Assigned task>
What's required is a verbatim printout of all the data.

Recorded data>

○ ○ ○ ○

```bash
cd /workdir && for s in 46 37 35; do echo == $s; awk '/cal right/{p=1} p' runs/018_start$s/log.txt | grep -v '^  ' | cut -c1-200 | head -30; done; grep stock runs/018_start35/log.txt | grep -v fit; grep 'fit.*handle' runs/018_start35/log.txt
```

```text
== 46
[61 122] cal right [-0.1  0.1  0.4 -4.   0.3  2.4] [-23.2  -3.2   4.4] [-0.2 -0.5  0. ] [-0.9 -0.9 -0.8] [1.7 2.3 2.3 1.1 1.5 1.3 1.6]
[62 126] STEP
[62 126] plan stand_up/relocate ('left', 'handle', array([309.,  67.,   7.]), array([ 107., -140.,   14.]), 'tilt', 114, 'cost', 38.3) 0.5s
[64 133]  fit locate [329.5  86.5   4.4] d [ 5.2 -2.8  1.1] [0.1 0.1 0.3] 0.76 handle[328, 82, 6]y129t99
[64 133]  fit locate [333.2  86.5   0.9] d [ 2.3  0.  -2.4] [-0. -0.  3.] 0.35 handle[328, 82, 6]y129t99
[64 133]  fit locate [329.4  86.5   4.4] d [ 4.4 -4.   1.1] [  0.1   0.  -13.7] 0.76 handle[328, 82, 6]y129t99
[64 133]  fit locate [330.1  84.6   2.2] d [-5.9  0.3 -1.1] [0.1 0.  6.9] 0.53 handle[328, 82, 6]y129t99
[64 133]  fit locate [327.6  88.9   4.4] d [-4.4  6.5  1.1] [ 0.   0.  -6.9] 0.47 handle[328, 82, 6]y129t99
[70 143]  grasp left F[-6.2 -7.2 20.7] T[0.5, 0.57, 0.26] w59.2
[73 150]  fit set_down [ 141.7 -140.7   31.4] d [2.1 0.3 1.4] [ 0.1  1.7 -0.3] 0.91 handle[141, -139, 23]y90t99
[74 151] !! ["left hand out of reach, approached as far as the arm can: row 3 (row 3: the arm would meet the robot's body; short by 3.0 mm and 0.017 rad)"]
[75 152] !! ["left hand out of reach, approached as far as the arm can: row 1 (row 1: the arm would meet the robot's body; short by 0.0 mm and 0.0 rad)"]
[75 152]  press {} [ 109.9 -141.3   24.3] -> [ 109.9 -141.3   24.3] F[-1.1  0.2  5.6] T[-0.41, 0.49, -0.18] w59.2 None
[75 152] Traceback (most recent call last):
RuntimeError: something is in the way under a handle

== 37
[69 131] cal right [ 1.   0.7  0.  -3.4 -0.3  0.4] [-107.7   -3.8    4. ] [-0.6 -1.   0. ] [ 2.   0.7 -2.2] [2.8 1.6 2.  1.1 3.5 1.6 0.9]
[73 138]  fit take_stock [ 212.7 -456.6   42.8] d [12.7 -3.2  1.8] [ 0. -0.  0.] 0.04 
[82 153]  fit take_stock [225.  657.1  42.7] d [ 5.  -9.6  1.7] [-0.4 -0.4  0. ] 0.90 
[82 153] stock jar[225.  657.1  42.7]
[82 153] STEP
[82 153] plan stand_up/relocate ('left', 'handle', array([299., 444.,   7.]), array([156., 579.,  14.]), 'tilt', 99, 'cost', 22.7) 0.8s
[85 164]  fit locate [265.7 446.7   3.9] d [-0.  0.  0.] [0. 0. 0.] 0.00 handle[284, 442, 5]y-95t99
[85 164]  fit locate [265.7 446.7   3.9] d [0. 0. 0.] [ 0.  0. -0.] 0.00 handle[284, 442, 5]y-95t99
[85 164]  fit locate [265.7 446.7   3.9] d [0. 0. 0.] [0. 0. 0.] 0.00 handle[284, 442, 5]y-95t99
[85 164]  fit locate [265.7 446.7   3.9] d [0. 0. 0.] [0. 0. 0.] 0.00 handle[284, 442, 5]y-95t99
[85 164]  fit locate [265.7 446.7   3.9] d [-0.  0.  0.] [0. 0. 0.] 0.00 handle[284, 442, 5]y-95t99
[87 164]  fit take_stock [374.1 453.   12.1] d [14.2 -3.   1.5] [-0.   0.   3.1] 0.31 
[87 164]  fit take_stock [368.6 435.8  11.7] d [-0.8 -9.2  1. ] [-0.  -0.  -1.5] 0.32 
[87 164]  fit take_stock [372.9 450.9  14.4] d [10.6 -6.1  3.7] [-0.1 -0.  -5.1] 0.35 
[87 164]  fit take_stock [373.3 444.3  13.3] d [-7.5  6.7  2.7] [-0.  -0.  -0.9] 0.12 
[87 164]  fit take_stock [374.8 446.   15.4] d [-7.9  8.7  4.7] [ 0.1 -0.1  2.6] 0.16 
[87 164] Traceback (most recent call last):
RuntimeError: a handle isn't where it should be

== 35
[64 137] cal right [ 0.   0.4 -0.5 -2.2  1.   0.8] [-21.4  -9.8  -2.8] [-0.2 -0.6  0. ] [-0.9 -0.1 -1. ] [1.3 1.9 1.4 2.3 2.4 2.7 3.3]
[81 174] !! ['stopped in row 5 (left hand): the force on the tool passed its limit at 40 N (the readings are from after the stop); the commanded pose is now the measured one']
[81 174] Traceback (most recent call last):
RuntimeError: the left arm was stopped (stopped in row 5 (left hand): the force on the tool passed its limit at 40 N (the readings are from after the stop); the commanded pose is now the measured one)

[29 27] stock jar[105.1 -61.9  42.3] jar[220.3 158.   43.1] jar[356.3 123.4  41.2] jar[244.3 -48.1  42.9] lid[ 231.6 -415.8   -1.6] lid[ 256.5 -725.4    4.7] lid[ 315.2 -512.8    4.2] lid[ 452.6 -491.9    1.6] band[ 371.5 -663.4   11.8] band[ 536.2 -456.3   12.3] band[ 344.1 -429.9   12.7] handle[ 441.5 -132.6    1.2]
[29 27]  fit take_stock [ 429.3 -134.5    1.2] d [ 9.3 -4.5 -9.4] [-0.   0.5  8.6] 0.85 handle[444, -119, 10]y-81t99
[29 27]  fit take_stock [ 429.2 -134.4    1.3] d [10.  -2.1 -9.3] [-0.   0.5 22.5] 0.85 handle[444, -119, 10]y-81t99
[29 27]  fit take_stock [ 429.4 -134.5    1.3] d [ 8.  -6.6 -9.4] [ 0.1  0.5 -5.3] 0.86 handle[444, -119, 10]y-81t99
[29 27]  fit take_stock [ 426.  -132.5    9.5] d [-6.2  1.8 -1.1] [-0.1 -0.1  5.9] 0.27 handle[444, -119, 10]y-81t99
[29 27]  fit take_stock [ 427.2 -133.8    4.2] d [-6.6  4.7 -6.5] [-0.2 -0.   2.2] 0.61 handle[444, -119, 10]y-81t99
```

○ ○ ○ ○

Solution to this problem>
```bash
cd /workdir && for s in 46 37 35; do echo == $s; awk '/cal right/{p=1} p' runs/018_start$s/log.txt | grep -v '^  ' | cut -c1-200 | head -30; done; grep stock runs/018_start35/log.txt | grep -v fit; grep 'fit.*handle' runs/018_start35/log.txt
```

```text
== 46
[61 122] cal right [-0.1  0.1  0.4 -4.   0.3  2.4] [-23.2  -3.2   4.4] [-0.2 -0.5  0. ] [-0.9 -0.9 -0.8] [1.7 2.3 2.3 1.1 1.5 1.3 1.6]
[62 126] STEP
[62 126] plan stand_up/relocate ('left', 'handle', array([309.,  67.,   7.]), array([ 107., -140.,   14.]), 'tilt', 114, 'cost', 38.3) 0.5s
[64 133]  fit locate [329.5  86.5   4.4] d [ 5.2 -2.8  1.1] [0.1 0.1 0.3] 0.76 handle[328, 82, 6]y129t99
[64 133]  fit locate [333.2  86.5   0.9] d [ 2.3  0.  -2.4] [-0. -0.  3.] 0.35 handle[328, 82, 6]y129t99
[64 133]  fit locate [329.4  86.5   4.4] d [ 4.4 -4.   1.1] [  0.1   0.  -13.7] 0.76 handle[328, 82, 6]y129t99
[64 133]  fit locate [330.1  84.6   2.2] d [-5.9  0.3 -1.1] [0.1 0.  6.9] 0.53 handle[328, 82, 6]y129t99
[64 133]  fit locate [327.6  88.9   4.4] d [-4.4  6.5  1.1] [ 0.   0.  -6.9] 0.47 handle[328, 82, 6]y129t99
[70 143]  grasp left F[-6.2 -7.2 20.7] T[0.5, 0.57, 0.26] w59.2
[73 150]  fit set_down [ 141.7 -140.7   31.4] d [2.1 0.3 1.4] [ 0.1  1.7 -0.3] 0.91 handle[141, -139, 23]y90t99
[74 151] !! ["left hand out of reach, approached as far as the arm can: row 3 (row 3: the arm would meet the robot's body; short by 3.0 mm and 0.017 rad)"]
[75 152] !! ["left hand out of reach, approached as far as the arm can: row 1 (row 1: the arm would meet the robot's body; short by 0.0 mm and 0.0 rad)"]
[75 152]  press {} [ 109.9 -141.3   24.3] -> [ 109.9 -141.3   24.3] F[-1.1  0.2  5.6] T[-0.41, 0.49, -0.18] w59.2 None
[75 152] Traceback (most recent call last):
RuntimeError: something is in the way under a handle

== 37
[69 131] cal right [ 1.   0.7  0.  -3.4 -0.3  0.4] [-107.7   -3.8    4. ] [-0.6 -1.   0. ] [ 2.   0.7 -2.2] [2.8 1.6 2.  1.1 3.5 1.6 0.9]
[73 138]  fit take_stock [ 212.7 -456.6   42.8] d [12.7 -3.2  1.8] [ 0. -0.  0.] 0.04 
[82 153]  fit take_stock [225.  657.1  42.7] d [ 5.  -9.6  1.7] [-0.4 -0.4  0. ] 0.90 
[82 153] stock jar[225.  657.1  42.7]
[82 153] STEP
[82 153] plan stand_up/relocate ('left', 'handle', array([299., 444.,   7.]), array([156., 579.,  14.]), 'tilt', 99, 'cost', 22.7) 0.8s
[85 164]  fit locate [265.7 446.7   3.9] d [-0.  0.  0.] [0. 0. 0.] 0.00 handle[284, 442, 5]y-95t99
[85 164]  fit locate [265.7 446.7   3.9] d [0. 0. 0.] [ 0.  0. -0.] 0.00 handle[284, 442, 5]y-95t99
[85 164]  fit locate [265.7 446.7   3.9] d [0. 0. 0.] [0. 0. 0.] 0.00 handle[284, 442, 5]y-95t99
[85 164]  fit locate [265.7 446.7   3.9] d [0. 0. 0.] [0. 0. 0.] 0.00 handle[284, 442, 5]y-95t99
[85 164]  fit locate [265.7 446.7   3.9] d [-0.  0.  0.] [0. 0. 0.] 0.00 handle[284, 442, 5]y-95t99
[87 164]  fit take_stock [374.1 453.   12.1] d [14.2 -3.   1.5] [-0.   0.   3.1] 0.31 
[87 164]  fit take_stock [368.6 435.8  11.7] d [-0.8 -9.2  1. ] [-0.  -0.  -1.5] 0.32 
[87 164]  fit take_stock [372.9 450.9  14.4] d [10.6 -6.1  3.7] [-0.1 -0.  -5.1] 0.35 
[87 164]  fit take_stock [373.3 444.3  13.3] d [-7.5  6.7  2.7] [-0.  -0.  -0.9] 0.12 
[87 164]  fit take_stock [374.8 446.   15.4] d [-7.9  8.7  4.7] [ 0.1 -0.1  2.6] 0.16 
[87 164] Traceback (most recent call last):
RuntimeError: a handle isn't where it should be

== 35
[64 137] cal right [ 0.   0.4 -0.5 -2.2  1.   0.8] [-21.4  -9.8  -2.8] [-0.2 -0.6  0. ] [-0.9 -0.1 -1. ] [1.3 1.9 1.4 2.3 2.4 2.7 3.3]
[81 174] !! ['stopped in row 5 (left hand): the force on the tool passed its limit at 40 N (the readings are from after the stop); the commanded pose is now the measured one']
[81 174] Traceback (most recent call last):
RuntimeError: the left arm was stopped (stopped in row 5 (left hand): the force on the tool passed its limit at 40 N (the readings are from after the stop); the commanded pose is now the measured one)

[29 27] stock jar[105.1 -61.9  42.3] jar[220.3 158.   43.1] jar[356.3 123.4  41.2] jar[244.3 -48.1  42.9] lid[ 231.6 -415.8   -1.6] lid[ 256.5 -725.4    4.7] lid[ 315.2 -512.8    4.2] lid[ 452.6 -491.9    1.6] band[ 371.5 -663.4   11.8] band[ 536.2 -456.3   12.3] band[ 344.1 -429.9   12.7] handle[ 441.5 -132.6    1.2]
[29 27]  fit take_stock [ 429.3 -134.5    1.2] d [ 9.3 -4.5 -9.4] [-0.   0.5  8.6] 0.85 handle[444, -119, 10]y-81t99
[29 27]  fit take_stock [ 429.2 -134.4    1.3] d [10.  -2.1 -9.3] [-0.   0.5 22.5] 0.85 handle[444, -119, 10]y-81t99
[29 27]  fit take_stock [ 429.4 -134.5    1.3] d [ 8.  -6.6 -9.4] [ 0.1  0.5 -5.3] 0.86 handle[444, -119, 10]y-81t99
[29 27]  fit take_stock [ 426.  -132.5    9.5] d [-6.2  1.8 -1.1] [-0.1 -0.1  5.9] 0.27 handle[444, -119, 10]y-81t99
[29 27]  fit take_stock [ 427.2 -133.8    4.2] d [-6.6  4.7 -6.5] [-0.2 -0.   2.2] 0.61 handle[444, -119, 10]y-81t99
```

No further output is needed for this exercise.